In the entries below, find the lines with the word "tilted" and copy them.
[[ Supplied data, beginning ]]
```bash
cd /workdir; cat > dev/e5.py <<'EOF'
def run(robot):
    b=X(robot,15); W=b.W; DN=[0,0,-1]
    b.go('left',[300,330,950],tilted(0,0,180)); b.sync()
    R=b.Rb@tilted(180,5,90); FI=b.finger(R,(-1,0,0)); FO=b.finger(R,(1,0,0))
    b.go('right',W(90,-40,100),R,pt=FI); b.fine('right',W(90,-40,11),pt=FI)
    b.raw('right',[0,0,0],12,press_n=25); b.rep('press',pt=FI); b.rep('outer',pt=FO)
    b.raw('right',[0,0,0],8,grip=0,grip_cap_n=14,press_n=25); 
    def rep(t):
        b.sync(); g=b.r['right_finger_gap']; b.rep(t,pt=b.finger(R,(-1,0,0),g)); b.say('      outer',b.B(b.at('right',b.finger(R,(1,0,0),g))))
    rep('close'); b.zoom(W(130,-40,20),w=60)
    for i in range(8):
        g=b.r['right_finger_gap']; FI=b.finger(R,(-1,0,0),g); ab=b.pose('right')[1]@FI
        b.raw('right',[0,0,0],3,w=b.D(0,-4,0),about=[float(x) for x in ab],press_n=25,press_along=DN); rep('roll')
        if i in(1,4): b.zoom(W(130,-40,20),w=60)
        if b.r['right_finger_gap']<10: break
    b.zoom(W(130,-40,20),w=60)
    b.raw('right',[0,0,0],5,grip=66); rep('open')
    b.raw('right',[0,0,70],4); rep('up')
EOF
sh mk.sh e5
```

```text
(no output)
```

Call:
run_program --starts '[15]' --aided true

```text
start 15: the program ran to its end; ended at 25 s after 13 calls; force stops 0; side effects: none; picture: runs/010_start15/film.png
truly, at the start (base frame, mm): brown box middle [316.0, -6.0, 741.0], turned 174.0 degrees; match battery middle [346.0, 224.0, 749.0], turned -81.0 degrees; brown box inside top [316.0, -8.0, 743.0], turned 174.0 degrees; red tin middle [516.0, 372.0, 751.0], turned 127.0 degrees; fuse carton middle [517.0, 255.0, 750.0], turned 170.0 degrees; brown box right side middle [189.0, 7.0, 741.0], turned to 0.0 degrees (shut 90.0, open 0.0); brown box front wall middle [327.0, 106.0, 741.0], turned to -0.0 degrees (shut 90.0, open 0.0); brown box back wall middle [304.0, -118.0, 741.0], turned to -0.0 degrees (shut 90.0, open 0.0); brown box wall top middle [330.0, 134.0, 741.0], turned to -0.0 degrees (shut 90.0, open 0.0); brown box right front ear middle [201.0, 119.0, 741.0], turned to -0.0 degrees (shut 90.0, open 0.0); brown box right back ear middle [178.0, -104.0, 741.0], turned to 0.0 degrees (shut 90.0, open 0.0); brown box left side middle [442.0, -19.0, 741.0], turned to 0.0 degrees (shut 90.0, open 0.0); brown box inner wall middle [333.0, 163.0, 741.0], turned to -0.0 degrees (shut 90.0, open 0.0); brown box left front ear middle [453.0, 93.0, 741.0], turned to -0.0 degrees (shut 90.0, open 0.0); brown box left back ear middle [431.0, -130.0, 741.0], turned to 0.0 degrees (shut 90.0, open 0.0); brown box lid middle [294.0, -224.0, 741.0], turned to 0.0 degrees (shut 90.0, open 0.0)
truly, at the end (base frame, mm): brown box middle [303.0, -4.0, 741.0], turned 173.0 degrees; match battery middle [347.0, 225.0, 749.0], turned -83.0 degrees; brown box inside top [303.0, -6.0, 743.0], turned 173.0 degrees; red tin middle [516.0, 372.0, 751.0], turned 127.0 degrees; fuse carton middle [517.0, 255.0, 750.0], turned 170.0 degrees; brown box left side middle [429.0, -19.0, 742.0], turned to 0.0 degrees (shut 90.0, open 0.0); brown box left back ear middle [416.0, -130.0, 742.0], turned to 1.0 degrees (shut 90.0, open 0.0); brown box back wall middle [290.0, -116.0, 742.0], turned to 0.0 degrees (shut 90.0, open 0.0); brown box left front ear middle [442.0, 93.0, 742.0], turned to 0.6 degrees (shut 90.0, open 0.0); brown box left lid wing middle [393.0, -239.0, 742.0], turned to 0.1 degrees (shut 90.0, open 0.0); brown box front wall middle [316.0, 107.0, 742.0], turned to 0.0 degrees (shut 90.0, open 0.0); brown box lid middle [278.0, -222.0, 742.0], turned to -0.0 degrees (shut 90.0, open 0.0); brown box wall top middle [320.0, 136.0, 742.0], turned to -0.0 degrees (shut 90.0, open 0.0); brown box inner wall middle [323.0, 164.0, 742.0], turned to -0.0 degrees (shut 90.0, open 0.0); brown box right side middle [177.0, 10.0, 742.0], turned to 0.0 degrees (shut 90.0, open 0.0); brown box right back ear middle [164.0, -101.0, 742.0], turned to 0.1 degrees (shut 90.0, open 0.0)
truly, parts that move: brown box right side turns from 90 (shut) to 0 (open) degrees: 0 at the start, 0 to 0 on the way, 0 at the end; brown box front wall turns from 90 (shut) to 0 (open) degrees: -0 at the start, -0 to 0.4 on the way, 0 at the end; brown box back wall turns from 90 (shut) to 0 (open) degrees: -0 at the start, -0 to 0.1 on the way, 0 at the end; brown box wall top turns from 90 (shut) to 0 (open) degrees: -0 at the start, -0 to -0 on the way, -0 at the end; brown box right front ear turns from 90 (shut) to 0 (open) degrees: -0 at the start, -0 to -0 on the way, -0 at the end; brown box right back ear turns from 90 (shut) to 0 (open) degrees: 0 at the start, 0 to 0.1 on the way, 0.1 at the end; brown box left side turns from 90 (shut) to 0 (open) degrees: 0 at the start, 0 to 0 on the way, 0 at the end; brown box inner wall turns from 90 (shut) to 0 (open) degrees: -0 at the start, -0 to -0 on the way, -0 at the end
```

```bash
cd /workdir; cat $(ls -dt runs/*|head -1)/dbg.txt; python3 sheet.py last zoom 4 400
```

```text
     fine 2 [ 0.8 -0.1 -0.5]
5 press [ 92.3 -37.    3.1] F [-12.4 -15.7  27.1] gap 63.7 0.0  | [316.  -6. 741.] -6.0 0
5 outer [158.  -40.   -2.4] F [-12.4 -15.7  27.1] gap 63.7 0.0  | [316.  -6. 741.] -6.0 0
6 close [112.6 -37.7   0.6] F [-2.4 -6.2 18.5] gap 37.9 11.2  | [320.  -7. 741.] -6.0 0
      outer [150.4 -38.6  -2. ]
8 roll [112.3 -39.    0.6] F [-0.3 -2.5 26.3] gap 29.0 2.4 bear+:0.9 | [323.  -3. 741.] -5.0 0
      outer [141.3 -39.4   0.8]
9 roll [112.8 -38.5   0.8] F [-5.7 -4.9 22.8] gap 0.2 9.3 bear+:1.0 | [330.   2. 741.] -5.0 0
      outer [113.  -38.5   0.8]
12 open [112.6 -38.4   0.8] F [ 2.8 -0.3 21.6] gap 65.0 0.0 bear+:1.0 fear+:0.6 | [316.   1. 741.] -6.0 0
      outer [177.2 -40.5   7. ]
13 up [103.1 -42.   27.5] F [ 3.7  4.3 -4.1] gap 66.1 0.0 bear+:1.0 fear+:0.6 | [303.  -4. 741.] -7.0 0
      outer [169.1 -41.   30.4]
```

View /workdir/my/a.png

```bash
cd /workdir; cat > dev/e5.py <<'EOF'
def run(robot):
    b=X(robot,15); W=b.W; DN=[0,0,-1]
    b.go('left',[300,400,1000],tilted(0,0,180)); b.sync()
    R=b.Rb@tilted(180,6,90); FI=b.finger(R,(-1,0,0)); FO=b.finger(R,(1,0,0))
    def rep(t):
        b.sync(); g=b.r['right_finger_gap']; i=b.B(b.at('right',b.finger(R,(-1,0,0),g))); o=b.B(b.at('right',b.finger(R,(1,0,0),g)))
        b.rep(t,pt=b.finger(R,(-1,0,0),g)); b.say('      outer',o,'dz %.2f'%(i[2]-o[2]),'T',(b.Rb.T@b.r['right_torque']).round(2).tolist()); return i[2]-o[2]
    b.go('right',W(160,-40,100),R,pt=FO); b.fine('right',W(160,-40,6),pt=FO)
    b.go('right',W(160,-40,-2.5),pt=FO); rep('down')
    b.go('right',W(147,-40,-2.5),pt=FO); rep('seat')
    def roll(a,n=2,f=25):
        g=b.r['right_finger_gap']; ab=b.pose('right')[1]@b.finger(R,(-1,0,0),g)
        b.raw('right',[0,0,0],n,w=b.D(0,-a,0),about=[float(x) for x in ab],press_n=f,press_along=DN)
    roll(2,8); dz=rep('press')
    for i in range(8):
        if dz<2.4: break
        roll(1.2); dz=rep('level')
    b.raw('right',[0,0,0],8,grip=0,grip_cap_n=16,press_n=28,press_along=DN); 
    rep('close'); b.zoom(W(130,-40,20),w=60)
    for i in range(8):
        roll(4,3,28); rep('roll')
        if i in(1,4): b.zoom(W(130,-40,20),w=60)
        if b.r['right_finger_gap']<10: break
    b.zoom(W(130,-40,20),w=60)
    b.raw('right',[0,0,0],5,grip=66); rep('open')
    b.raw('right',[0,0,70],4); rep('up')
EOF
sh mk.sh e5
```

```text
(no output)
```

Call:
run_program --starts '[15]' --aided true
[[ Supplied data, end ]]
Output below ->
    b.go('left',[300,330,950],tilted(0,0,180)); b.sync()
    R=b.Rb@tilted(180,5,90); FI=b.finger(R,(-1,0,0)); FO=b.finger(R,(1,0,0))
    b.go('left',[300,400,1000],tilted(0,0,180)); b.sync()
    R=b.Rb@tilted(180,6,90); FI=b.finger(R,(-1,0,0)); FO=b.finger(R,(1,0,0))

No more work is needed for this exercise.